Une rencontre avec les personnages, les lieux de mon tome 1. La suite de l'aventure avec le tome 2 (mon troisième roman). Sa réalisation, sa publication et sa diffusion.Et, une réflexion sur l'activité culturelle de notre région.
Dans le cadre de la diffusion par Arte (ce soir) d'un documentaire sur les bâtisseurs de cathédrales voici un nouvel extrait de mon tome 2 :
– Je crois que nous assistons à la réconciliation entre le spirituel et le matériel. La cathédrale, à travers ses statues, ses structures, sa disposition du levant au couchant par rapport à Jérusalem, sa manière de « raconter la Bible aux pauvres et aux ignorants », donne une représentation de la religion de l’incarnation, qui parle et qui rassemble tout le monde, sans distinction de titres ni de classes. Je pense que la principale caractéristique de ce nouveau style est que les murs épais, de style roman, vont céder la place à de minces piliers qui supporteront tout le poids des arcs et des croisées d’ogives. Ces bâtiments novateurs seront des puits de lumière, grâce à l’emploi des vitraux, dont mon ami Pierre pourra vous dire un mot si vous le souhaitez.

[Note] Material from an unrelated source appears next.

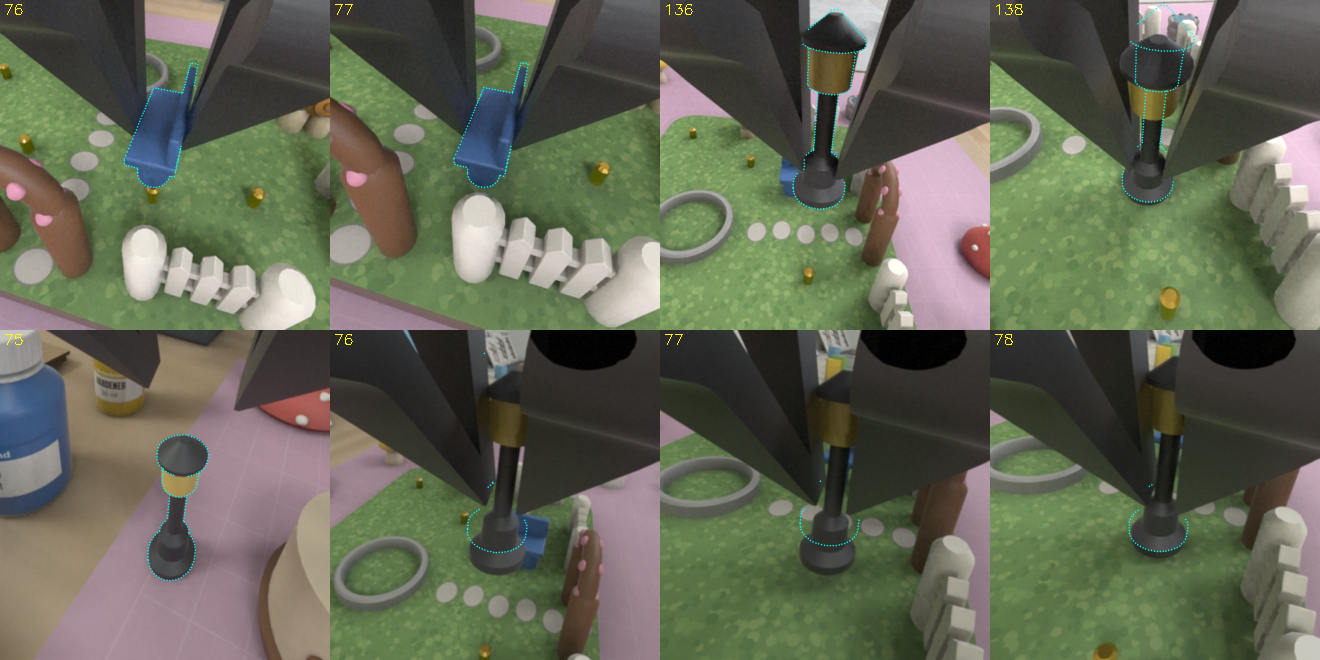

Un mouvement d’approbation parcourut la petite foule présente. L’intéressé, un petit homme trapu au nez aquilin et au regard franc et ouvert, prit position à côté du magister et dit :
– J’aimerais vous raconter une histoire qui m’est arrivée il y a de cela quelques années déjà, dans une ville dont, par courtoisie, je tairai le nom. (...) On s’y retrouve pour parler affaires qui souvent n’ont rien de religieux. Des compagnons m’ont même rapporté que dans certaines villes où ils ont travaillé sur des chantiers de cathédrales, les bourgeois ne construisaient pas d’hôtel de ville ! Il semblerait même que les représentants de la commune aident à financer la cathédrale, avec l’arrière-pensée d’y tenir leurs réunions. (...) Ainsi dans chaque verrière, chaque corporation, le charron, le charpentier, le tailleur de pierres, le maréchal-ferrant, le marchand de drap, se faisait représenter dans un médaillon de la partie inférieure du vitrail, c’est-à-dire le plus proche des clients potentiels. Croyez-moi, en vérité, c’est ainsi que les choses se sont déroulées.
Autour du maître verrier Pierre, les rires fusèrent. Sauf frère Tuck qui, lui, ne goûtait pas du tout ce genre de plaisanterie.
– Votre confrérie ne s’est pas oubliée, je suppose ? demanda-t-il acerbe.
L’interpellé eut un sourire et confirma que non ! Ce qui eut pour effet de redoubler l’hilarité du groupe.
– En somme, tout va bien pour vous ! maugréa le moine, avec un rictus mauvais aux coins des lèvres.
– Pas tout à fait, répliqua l’artisan. Car voyez-vous, depuis l’antiquité on fabrique le verre avec de la soude extraite du sel marin. Comme la demande en vitraux augmente et que le sel est de plus en plus cher, nous commençons à le remplacer par de la potasse, issue des cendres de bois du chantier de construction.
– Mais ce n’est pas comparable ! s’écria l’homme d’Eglise.
– En effet, admit son vis-à-vis. Ces verres potassiques sont solubles à l’eau, et les intempéries risquent de les dégrader en quelques années.